Born in Croydon, England, March 31st 1888.
Died in Toronto, Ontario, March 22nd 1955.

Born in Croydon, England, he came with his parents to Portage la Prairie in 1905. He later moved to Toronto in 1921. He acquired a reputation as a writer, painter, musician, and poet. Brooker was a charter member of the Canadian Group of Painters, and he won the Governor General's Award for fiction in 1936 for "Think of the Earth".

Bertram Brooker is an artist of several mediums and is a key example of liberation and innovation in the extensive history of Canadian art. Through a diversity of artistic interpretations and styles, Brooker captures both spiritual and commercial perspectives.

He preferred realism during the late '20s and early '30s. It was during this time that he was influenced by LeMoin FitzGerald, a friend of Brooker's and contemporary artist.

The mediums range from pencil to water-colour.
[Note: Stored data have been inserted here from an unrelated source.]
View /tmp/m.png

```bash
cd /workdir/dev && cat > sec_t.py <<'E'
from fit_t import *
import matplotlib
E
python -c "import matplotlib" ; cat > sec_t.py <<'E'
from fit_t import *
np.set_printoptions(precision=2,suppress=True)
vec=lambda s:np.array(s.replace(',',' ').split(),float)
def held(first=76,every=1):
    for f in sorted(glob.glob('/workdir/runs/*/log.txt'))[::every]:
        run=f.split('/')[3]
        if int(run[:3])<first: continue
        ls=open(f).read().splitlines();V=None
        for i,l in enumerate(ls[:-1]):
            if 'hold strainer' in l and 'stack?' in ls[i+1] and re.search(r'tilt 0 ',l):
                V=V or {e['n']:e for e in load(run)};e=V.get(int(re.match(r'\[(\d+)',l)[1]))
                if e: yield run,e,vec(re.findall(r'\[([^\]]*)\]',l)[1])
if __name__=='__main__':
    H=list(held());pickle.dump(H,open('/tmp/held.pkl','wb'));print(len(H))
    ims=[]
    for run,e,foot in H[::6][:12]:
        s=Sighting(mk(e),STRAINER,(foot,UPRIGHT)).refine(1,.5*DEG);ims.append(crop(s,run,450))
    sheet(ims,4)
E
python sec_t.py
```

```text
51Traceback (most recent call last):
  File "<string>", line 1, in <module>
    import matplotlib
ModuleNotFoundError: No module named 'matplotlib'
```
Though the sketches are mostly realistic, Brooker still employs abstraction. He drew some tree branches with soft, barely visible lines which would fade out at their tips, while other images were contorted through the manipulation of pencil shadings.

Brooker once admitted his intent is to capture the rhythm, the ascention, the upward light seeking and springing in each stem, each leaf, each tendril. His tree sketches implement a sense of sensuality, especially "Willow," done in 1932.

As the viewer continues through the gallery, the art becomes noticeably sharper and much more modern in appearance. What is surprising to note is that most of the works were done earlier than his realistic, more conservative pieces. The images are innovative abstractions which also have surrealist and cubist undertones. His cubism is reminiscent of Piccasso while his pen and ink is art deco in style.

The images in many of his drawings are layers of forms and faces melded into one another. As he once stated, the purpose of this was to portray the feelings of each character within his work as vividly as possible.

In observing his abstractions, it is obvious he has an advertising background. They are quite contemporary and even risky for the conservative era of the 1930s. Many of them possess a spiritual quality, with such religious portrayals as his "Bible Series No.1." These pieces are still fresh and fashionable even in today's art world of graphics and computerization.

The brilliant exhibit begins on a conservative note with Brooker's realism, then progresses to his abstract and bold dream-like pieces. The works within the exhibit represent the struggles all artists must encounter at some point.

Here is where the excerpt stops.